6. 🎓 Train It Right: Sentence-BERT¶
Post-hoc fixes patch a model that was never trained for similarity. The alternative is to train the geometry directly: Sentence-BERT / SimCSE fine-tune with a contrastive / siamese objective so that output cosine already matches semantic similarity — no whitening needed.
from sentence_transformers import SentenceTransformer
sbert = SentenceTransformer('all-MiniLM-L6-v2')
E_sbert = sbert.encode(corpus, normalize_embeddings=True)
print(f'SBERT mean pairwise cosine (unrelated) = {mean_offdiag_cos(E_sbert):+.3f}')
print(f'(compare: raw distilBERT = {summary.loc["raw", "mean_cos_unrelated"]:+.3f})')
Loading weights: 0%| | 0/103 [00:00<?, ?it/s]
SBERT mean pairwise cosine (unrelated) = +0.052 (compare: raw distilBERT = +0.671)
# Does SBERT separate related from unrelated -- on the SAME labelled pairs?
def sbert_cos(a, b):
ea, eb = sbert.encode([a, b], normalize_embeddings=True)
return float(ea @ eb)
sb_r = np.mean([sbert_cos(a, b) for a, b in related])
sb_u = np.mean([sbert_cos(a, b) for a, b in unrelated])
print(f'SBERT related={sb_r:+.3f} unrelated={sb_u:+.3f} separation_gap={sb_r - sb_u:+.3f}')
print(f'raw distilBERT (for reference) gap={summary.loc["raw", "separation_gap"]:+.3f}')
# Final picture: separation gap from worst (raw) to best (trained-right SBERT)
gaps = {'raw': summary.loc['raw', 'separation_gap'],
'standardised': summary.loc['standardised', 'separation_gap'],
'all-but-the-top': summary.loc['all-but-the-top', 'separation_gap'],
'whitening': summary.loc['whitening', 'separation_gap'],
'SBERT (trained)': sb_r - sb_u}
plt.figure(figsize=(8, 4.5))
order = sorted(gaps, key=gaps.get)
colors = ['crimson' if k == 'raw' else ('darkgreen' if 'SBERT' in k else 'seagreen') for k in order]
plt.bar(order, [gaps[k] for k in order], color=colors)
plt.ylabel('separation gap (related - unrelated cosine)')
plt.title('Separating related from unrelated: raw -> post-hoc fixes -> trained SBERT')
plt.xticks(rotation=20, ha='right')
plt.tight_layout(); plt.show()
SBERT related=+0.675 unrelated=-0.014 separation_gap=+0.688 raw distilBERT (for reference) gap=+0.203
🔎 What we see¶
The final bar chart ranks every approach by separation gap:
- raw distilBERT sits at the bottom (~0.2) — related and unrelated pairs are nearly on top of each other.
- post-hoc fixes (standardise / all-but-the-top / whitening) roughly double the gap on a frozen model, no retraining.
- SBERT wins by a wide margin (~0.7): unrelated pairs drop to ~0, related pairs stay high.
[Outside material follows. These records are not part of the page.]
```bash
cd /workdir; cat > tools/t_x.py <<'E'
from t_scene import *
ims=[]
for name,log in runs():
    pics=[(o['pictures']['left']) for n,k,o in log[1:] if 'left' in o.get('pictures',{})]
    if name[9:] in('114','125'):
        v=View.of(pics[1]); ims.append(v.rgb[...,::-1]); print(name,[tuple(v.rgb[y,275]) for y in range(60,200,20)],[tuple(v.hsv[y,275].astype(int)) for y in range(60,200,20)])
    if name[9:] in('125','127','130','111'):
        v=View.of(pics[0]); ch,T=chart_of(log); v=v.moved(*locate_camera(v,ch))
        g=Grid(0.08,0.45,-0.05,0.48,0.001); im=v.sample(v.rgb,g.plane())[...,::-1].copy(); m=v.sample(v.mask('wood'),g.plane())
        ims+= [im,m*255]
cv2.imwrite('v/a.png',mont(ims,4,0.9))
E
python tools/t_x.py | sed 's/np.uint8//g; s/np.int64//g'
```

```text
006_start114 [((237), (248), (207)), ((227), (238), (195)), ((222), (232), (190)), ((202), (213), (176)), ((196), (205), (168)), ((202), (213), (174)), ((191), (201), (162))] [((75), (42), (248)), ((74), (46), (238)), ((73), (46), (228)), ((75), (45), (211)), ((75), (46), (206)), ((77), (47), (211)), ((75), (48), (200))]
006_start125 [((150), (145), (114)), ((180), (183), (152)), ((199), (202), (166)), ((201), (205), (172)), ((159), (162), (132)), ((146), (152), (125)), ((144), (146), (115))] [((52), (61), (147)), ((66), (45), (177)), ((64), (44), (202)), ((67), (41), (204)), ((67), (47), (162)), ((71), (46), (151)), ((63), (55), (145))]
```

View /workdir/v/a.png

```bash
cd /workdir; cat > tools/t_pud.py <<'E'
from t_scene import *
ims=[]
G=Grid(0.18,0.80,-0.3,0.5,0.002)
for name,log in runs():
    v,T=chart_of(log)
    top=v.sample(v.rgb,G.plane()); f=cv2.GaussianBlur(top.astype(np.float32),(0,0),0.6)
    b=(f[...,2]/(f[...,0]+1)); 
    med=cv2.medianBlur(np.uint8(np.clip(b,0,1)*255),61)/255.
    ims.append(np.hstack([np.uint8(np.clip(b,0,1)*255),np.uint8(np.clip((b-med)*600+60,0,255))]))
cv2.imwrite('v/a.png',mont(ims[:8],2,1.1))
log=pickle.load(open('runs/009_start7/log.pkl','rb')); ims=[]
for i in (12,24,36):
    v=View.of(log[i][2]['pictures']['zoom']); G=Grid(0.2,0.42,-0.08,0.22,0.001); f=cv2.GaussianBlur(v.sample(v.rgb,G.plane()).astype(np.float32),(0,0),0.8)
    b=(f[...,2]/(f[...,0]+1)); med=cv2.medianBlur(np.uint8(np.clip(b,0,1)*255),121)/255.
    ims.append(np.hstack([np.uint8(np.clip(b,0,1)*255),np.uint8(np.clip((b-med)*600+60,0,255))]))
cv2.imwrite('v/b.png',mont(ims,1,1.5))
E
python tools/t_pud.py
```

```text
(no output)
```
Its mean cosine on unrelated text is also ~0 — the cone is gone.
Training the objective for cosine similarity (SBERT / SimCSE) fixes the geometry by construction, which is why it beats every post-hoc patch.
✅ Conclusion¶
On real distilBERT vectors we reproduced the contextual-embedding story from the slides, and verified the fixes:
| Problem | Evidence | Fix |
|---|---|---|
| Curse of dimensionality | L2 contrast ratio collapses in 768-D (36 → 0.8) | use angle, not raw L2 |
| Anisotropy (cone) | unrelated sentences avg cosine ~0.67 | whitening / standardise |
| Rogue dimensions | top dim std ~12x median (3.7 vs 0.31) | drop / standardise dims |
| Raw geometry unreliable | separation gap only ~0.2 (related ≈ unrelated) | post-hoc or train right |
| Post-hoc fixes | gap roughly doubles to ~0.45–0.53 | standardise / all-but-the-top / whitening |
| Trained-right space | SBERT gap ~0.69, mean cosine ~0 | Sentence-BERT / SimCSE |
Bottom line: never trust raw contextual cosine blindly. Either repair the geometry (standardise / all-but-the-top / whitening) or use a model trained so cosine is meaningful (SBERT/SimCSE).